From hoping to reach the minimum benchmark of 15 wins each season to racking up feature wins with regularity - the resurgence of the Paul O'Sullivan stable continued unabated at Sha Tin yesterday as the popular Kiwi trainer produced a double including Griffin Trophy victor Line Seeker.
After a lean few seasons O'Sullivan has hit back by building up his numbers and along with the quantity, the quality is coming to the fore with Aerovelocity's Hong Kong Sprint success among the trainer's 12 winners so far this term.
Now Line Seeker's name can be added to the mix of progressive horses under O'Sullivan's care, although this prospect will be given the kid-glove treatment.
"If it wasn't for the terms of this race - age-restricted and worth HK$2 million - we probably wouldn't have run him in it," O'Sullivan said. "We would have targeted a Class Three over 1,200m instead."

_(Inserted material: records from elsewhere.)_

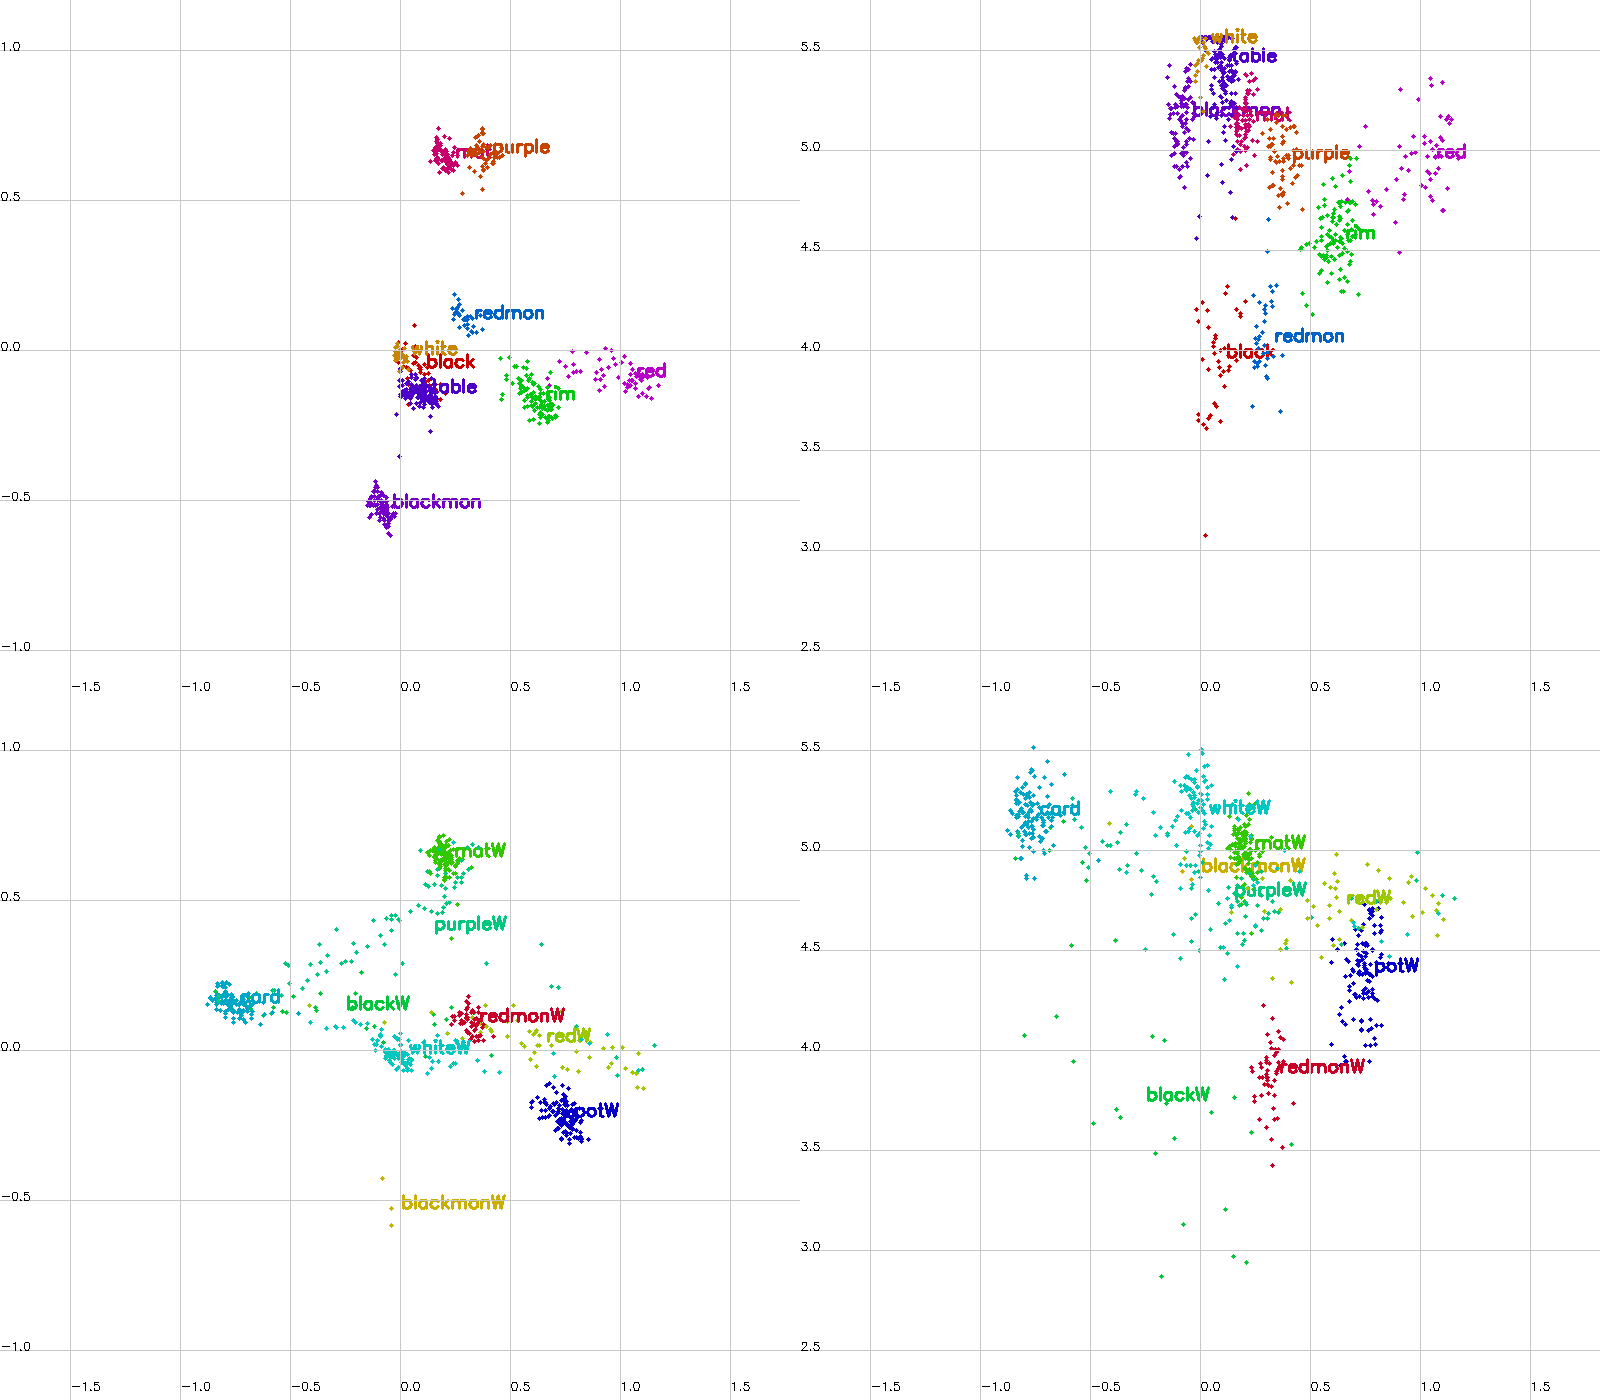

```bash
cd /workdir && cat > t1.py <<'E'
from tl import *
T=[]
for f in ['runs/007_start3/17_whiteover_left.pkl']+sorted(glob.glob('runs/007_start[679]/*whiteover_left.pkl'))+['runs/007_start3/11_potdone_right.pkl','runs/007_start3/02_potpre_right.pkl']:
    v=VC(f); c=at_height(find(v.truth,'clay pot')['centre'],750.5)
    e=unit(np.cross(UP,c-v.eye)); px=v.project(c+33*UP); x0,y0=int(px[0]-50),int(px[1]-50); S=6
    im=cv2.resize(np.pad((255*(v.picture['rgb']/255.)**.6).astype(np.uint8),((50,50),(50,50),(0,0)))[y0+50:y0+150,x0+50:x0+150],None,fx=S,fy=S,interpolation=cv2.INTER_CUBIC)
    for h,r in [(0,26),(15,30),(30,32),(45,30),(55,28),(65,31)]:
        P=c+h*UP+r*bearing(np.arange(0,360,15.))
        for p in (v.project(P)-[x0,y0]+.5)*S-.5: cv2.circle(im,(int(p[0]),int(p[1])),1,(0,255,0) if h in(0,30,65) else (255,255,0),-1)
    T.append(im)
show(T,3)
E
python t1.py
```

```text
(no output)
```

Zac Purton was aboard both of O'Sullivan's winners as he tallied two more wins before a six-meeting careless riding ban, and it was at the jockey's insistence that the lightly framed gelding found himself stepping up to 1,400m for the first time at his third start, five weeks after the three-year-old broke through for a maiden win.
"Sprinting after a freshen-up might be his best option - he really got tired the last little bit," O'Sullivan said. "He will only race two or three more times this season, and he will come back and be a nice sprinter.
"Time is always a help to a horse like that but he is never going to be big and strong. He has a nice pedigree, but he is an unusual type. He is long and skinny-looking thing, and he lightens off badly after a race. If you saw him in the box the RSPCA would be knocking on my door, but he is very athletic."
Purton said the fact he had to use the well-supported 2.5 favourite early to get to the front from barrier eight added merit to the win, the gelding tiring late and just hanging on by a short head to the fast finishing Sky Hero.
"Taking on 1,400m so early in his career wasn't ideal and he has had that one run extra that Paul didn't really want him to have but was still able to get the job done, so that's a good sign," Purton said. "He got a little bit lost up the straight and waited, and he was tired - that was understandable because I had to roll on him early."
O'Sullivan's second winner came with stable transfer Racing Hero, the type of horse that would have left his yard in recent seasons, who arrived in good shape having just dropped into Class Three.
The high-pressure tempo set by Dicky Lui Cheuk-yin on Numero Uno meant the backmarker was favoured and the seven-year-old scored by two-and-three-quarter lengths after being backed from double figure odds to start 6.8.
O'Sullivan wasn't gloating after the win, admitting the stars aligned for a horse that seems to have a firmly established ratings ceiling.
"I've been around long enough to know I'm not a genius because he won today," O'Sullivan said. "Everything was right for him and the real test is when he goes into Class Two."
Purton backed that assessment: "I've ridden him a lot and he seems to be a totally different horse in Class Three and Class Two - he just doesn't seem to be able to measure up there."